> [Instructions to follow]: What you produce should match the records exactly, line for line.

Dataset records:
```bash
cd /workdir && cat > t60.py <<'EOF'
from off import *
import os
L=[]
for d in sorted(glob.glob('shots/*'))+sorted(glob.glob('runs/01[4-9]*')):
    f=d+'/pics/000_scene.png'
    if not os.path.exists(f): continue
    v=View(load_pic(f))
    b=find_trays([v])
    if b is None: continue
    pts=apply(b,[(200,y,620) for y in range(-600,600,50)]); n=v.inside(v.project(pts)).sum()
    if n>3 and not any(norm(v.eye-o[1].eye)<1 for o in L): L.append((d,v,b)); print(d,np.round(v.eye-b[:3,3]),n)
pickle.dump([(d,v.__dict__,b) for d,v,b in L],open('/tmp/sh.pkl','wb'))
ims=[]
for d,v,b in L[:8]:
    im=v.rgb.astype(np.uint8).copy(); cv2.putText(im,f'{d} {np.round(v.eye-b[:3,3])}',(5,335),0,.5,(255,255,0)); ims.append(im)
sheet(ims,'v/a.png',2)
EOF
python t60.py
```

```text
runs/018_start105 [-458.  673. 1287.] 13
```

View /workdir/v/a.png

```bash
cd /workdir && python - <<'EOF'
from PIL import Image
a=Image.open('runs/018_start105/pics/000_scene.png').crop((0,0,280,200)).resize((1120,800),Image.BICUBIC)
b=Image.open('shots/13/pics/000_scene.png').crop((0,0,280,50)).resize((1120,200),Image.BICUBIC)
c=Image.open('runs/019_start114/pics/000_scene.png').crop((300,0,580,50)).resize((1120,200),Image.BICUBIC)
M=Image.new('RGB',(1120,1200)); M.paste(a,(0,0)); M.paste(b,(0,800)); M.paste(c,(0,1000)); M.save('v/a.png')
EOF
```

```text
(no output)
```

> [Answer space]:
```bash
cd /workdir && cat > t60.py <<'EOF'
from off import *
import os
L=[]
for d in sorted(glob.glob('shots/*'))+sorted(glob.glob('runs/01[4-9]*')):
    f=d+'/pics/000_scene.png'
    if not os.path.exists(f): continue
    v=View(load_pic(f))
    b=find_trays([v])
    if b is None: continue
    pts=apply(b,[(200,y,620) for y in range(-600,600,50)]); n=v.inside(v.project(pts)).sum()
    if n>3 and not any(norm(v.eye-o[1].eye)<1 for o in L): L.append((d,v,b)); print(d,np.round(v.eye-b[:3,3]),n)
pickle.dump([(d,v.__dict__,b) for d,v,b in L],open('/tmp/sh.pkl','wb'))
ims=[]
for d,v,b in L[:8]:
    im=v.rgb.astype(np.uint8).copy(); cv2.putText(im,f'{d} {np.round(v.eye-b[:3,3])}',(5,335),0,.5,(255,255,0)); ims.append(im)
sheet(ims,'v/a.png',2)
EOF
python t60.py
```

```text
runs/018_start105 [-458.  673. 1287.] 13
```

View /workdir/v/a.png

```bash
cd /workdir && python - <<'EOF'
from PIL import Image
a=Image.open('runs/018_start105/pics/000_scene.png').crop((0,0,280,200)).resize((1120,800),Image.BICUBIC)
b=Image.open('shots/13/pics/000_scene.png').crop((0,0,280,50)).resize((1120,200),Image.BICUBIC)
c=Image.open('runs/019_start114/pics/000_scene.png').crop((300,0,580,50)).resize((1120,200),Image.BICUBIC)
M=Image.new('RGB',(1120,1200)); M.paste(a,(0,0)); M.paste(b,(0,800)); M.paste(c,(0,1000)); M.save('v/a.png')
EOF
```

```text
(no output)
```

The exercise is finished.